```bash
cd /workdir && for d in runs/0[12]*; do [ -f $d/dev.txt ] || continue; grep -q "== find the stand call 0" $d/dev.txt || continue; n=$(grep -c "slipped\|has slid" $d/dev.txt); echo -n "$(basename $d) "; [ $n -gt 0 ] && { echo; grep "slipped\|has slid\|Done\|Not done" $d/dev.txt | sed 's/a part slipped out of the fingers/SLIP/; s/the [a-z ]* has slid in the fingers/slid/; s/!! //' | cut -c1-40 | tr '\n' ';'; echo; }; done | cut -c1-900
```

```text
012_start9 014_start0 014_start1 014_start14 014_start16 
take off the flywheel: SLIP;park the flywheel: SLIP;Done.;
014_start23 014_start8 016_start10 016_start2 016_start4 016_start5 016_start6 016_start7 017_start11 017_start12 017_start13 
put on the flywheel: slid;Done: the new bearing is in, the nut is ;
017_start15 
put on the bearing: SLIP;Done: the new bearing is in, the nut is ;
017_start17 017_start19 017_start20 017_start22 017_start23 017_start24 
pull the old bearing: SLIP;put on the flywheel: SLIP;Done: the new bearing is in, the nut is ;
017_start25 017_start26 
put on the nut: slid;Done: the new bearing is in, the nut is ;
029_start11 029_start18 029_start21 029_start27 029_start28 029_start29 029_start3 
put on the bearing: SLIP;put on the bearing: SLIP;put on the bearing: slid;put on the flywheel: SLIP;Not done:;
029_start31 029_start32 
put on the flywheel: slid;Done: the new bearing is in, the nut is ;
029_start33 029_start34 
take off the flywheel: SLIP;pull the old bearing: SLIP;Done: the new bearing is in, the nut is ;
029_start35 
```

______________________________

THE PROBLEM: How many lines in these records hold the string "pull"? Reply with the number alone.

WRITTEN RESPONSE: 2